Тут можно вспомнить и другое стихотворение Гуголева, не вошедшее, правда, в «Естественный отбор», но посвященное той же теме:
В кишках урчит от всероссийских вин. Дрожат колени в ожидании прихода. Все те, кому я продаю морфин, не доживут до будущего года…
Вообще, несмотря на отдельные неточности, наш поэт одним из первых открывал эту до сих пор отчасти запретную тему, что вызывало некоторое, мягко говоря, недопонимание со стороны коллег по цеху.

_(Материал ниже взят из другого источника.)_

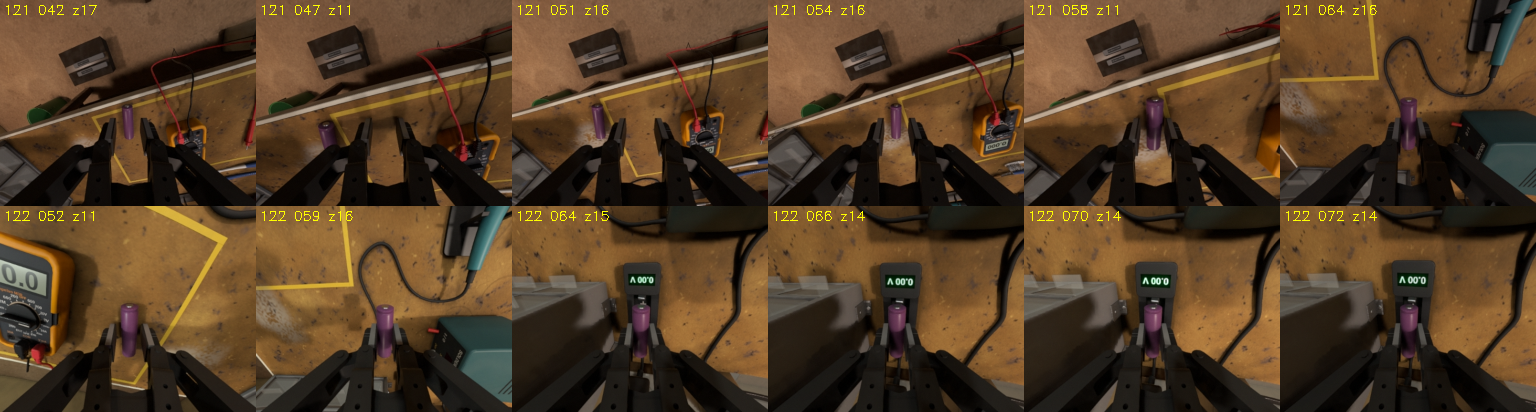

Так, в затеянной на страницах «Митиного журнала» дискуссии Бахыт Кенжеев писал об этом стихотворении, что «социопсихологические исследования лучше не рифмовать» [16] , а М. Задорнов и вовсе заявил, что «этот стих может спокойно соперничать даже с таким шедевром махрового черносотенного антисемитизма, как стихотворение С. Куняева „Разговор с покинувшим родину”». Имелись в виду, очевидно, строки «чтоб не могли забыть жидомасоны / тысячелетие крещения Руси», которые, вложенные в уста лирическому герою-наркоторговцу, естественным образом должны были бы восприниматься в ироническом контексте.
Можно было бы считать это курьезным приветом из «лихих девяностых», если бы Гуголев в дальнейшем своем творчестве не развил все те черты, которые вызывали столь неоднозначную реакцию. Лирический субъект все заметней стал приближаться к альтер-эго автора — в поздних стихах поэт избегает предлагать читателю такие «сконструированные» личины, далекие от его собственной жизненной практики, но сам «социопсихологический» материал при этом приобрел чуть ли не большую остроту. Так, совсем недавнее стихотворение «Рассказывает гёрлфренд моего бестфренда…» представляет собой тонкую социальную зарисовку, своего рода бытовой анекдот, лишенный даже намека на дидактику. Зарисовка проста: описывается девочка-подросток из, на первый взгляд, глубоко религиозной семьи, но в процессе развертывания повествования оказывается, что, во-первых, ее мать «начальником УВД являлась в прежней жизни», а во-вторых:
Не меньше были мы удивлены при виде лучшей дочкиной подруги — надеялись понять, как могут эти суки такие звуки извлекать из-за стены. Они неслись так внятно! И стало нам понятно, что за стеной — однополая связь.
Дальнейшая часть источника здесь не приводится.